Abstract
Orchestrating complex XML pipelines has been a major topic of XML-related software development over the years. Comprehensive techniques have been developed to:
Deliver high-quality results
Ensure that the pipelines can be maintained
Allow the pipelines to be debugged for straightforward troubleshooting
The quality demands for the workflow and the produced results can vary: For example, you may find a very maintainable pipeline producing documents with very low quality demands, e.g. the system producing the static website for your local sports club. On the other hand you might find documents with very high quality demands produced by a pipeline that is not easy to maintain and debug. And, of course, the relationship between the quality of the documents and the maintainability of the pipeline producing these documents may change over time. Implementing new quality demands for the documents might have a negative impact on the pipelines quality. And sometimes in the history of developing a pipeline expected to produce documents with high quality demands, you might even decide to start over, as new quality demands for the documents threaten to impair the quality of your pipeline.
In this paper, we would like to report about a shared project of our two companies. We had to add new features to a well-established workflow producing documents in the medical sector that come with very high quality demands. As the existing workflow already had some pain points, we decided to start over and to refactor it. And we even decided to change the basic orchestrating technology: Since the existing workflow was based on a combination of Windows batch files calling different programs and some very elaborate XSLT stylesheets, we decided to use XProc 3.0 to orchestrate the workflow, thus doing away with as much shell scripting as possible while keeping the XSLT stylesheets to do the actual transformations.

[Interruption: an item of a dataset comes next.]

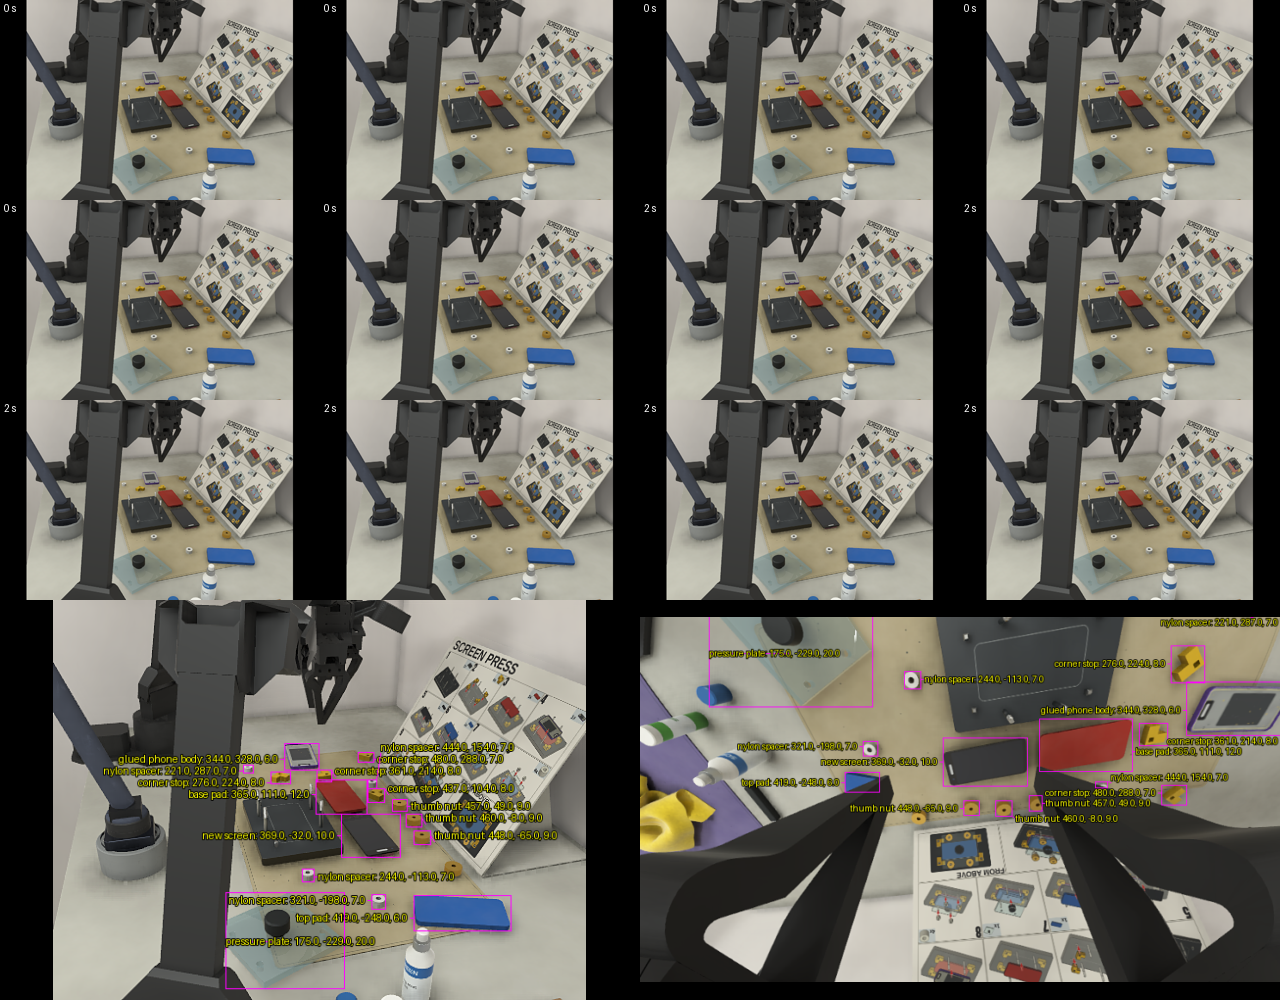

As XProc 3.0 is a relatively new technology for orchestrating document workflows, we think our project might be of some interest to people developing and/or maintaining pipelines for documents with high quality demands. We will first provide some background context for the produced documents and their actual usage to elaborate the specific quality demands. This will be followed by an overview of the existing workflow and a discussion on its pain points and new demands. We will then give an overview of the new XProc 3.0 pipeline developed in the project and discuss some aspects of the used technology. The paper[4] concludes with the lessons learned in our project and the key takeaways of our project in a more general context of pipelines producing documents with high quality demands.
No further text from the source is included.